Imagine you have the following routes defined:

routes.Add(new Route("Other/List",
	new RouteValueDictionary(new {
		controller = "Other",
		action = "List"
	}),
	new MvcRouteHandler())
);
 
routes.Add(new Route("{controller}/{action}/{id}",
	new RouteValueDictionary(new {
		action = "Index",
		id = (string)null
	}),
	new MvcRouteHandler())
);

..and you have a HomeController with two actions: Index and List

public class HomeController : Controller {
	public ActionResult Index() {
		return View();
	}
 
	public ActionResult List() {
		return View();
	}
}

And imagine the following code in the Index view:

<%= Url.Action("List") %>

This should generate MyApp/Home/List but instead it generates MyApp/Other/List.

To work around this, you can intercept the RouteValueDictionary before it is passed to your routes by adding a route ‘pre-parser’. In here, you can copy the controller name from the routedata into the RouteValuesDictionary.
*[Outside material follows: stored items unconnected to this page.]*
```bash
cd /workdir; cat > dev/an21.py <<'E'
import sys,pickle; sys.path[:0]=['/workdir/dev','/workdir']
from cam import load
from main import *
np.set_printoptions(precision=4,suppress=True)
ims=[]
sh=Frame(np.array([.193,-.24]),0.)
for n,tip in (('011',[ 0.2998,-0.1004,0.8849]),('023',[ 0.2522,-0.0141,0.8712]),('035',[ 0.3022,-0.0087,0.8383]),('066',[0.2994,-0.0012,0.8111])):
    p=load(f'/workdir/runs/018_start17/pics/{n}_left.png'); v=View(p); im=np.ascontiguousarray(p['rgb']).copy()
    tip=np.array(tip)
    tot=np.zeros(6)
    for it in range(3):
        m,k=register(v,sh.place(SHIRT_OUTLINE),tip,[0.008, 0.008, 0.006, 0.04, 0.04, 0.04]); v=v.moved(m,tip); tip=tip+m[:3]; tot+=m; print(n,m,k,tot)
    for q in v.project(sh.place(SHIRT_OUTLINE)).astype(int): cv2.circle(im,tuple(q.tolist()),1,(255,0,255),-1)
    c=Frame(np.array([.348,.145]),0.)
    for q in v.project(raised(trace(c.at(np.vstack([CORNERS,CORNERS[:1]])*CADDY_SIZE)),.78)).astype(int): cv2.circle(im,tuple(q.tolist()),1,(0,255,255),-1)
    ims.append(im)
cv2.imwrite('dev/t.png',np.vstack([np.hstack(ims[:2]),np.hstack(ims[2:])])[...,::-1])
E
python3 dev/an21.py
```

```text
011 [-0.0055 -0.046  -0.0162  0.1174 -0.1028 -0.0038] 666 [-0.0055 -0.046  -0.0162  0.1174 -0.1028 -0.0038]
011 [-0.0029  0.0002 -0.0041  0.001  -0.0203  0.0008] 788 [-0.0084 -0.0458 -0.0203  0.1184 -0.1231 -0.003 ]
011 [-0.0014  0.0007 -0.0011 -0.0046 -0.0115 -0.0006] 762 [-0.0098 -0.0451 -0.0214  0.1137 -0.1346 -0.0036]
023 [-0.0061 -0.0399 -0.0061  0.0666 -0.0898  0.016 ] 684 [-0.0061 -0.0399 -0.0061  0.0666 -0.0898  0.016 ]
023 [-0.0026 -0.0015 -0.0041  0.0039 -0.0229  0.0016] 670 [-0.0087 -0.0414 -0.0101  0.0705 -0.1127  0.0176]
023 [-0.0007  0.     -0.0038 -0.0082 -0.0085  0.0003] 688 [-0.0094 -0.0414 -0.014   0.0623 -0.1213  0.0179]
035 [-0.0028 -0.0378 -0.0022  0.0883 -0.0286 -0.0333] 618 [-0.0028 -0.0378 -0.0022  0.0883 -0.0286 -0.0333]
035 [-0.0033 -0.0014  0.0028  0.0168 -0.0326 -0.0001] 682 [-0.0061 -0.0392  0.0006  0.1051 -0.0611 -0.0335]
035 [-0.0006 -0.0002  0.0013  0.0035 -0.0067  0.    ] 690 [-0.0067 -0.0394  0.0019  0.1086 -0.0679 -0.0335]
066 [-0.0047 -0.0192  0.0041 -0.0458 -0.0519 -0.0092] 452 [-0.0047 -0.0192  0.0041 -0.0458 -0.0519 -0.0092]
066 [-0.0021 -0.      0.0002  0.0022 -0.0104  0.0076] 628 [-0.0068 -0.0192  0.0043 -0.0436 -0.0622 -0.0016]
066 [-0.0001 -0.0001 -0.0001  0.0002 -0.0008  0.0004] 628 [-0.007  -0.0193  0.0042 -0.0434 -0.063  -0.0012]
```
public class RouteValuePreParser : RouteBase {
	public override RouteData GetRouteData(HttpContextBase httpContext) {
		return null;
	}
 
	public override VirtualPathData GetVirtualPath(RequestContext requestContext, RouteValueDictionary values) {
		if(!values.ContainsKey("controller") && requestContext.RouteData.Values.ContainsKey("controller")) {
			values.Add("controller", requestContext.RouteData.Values["controller"]);
		}
		return null;
	}
}

You can then add this ‘fake’ route to your RouteTable, but it must be the first route:

RouteTable.Routes.Add(new RouteValuePreParser());

MvcContrib upgraded to ASP.NET MVC Preview 3

I’ve just finished upgrading MvcContrib to work with ASP.NET MVC Preview 3.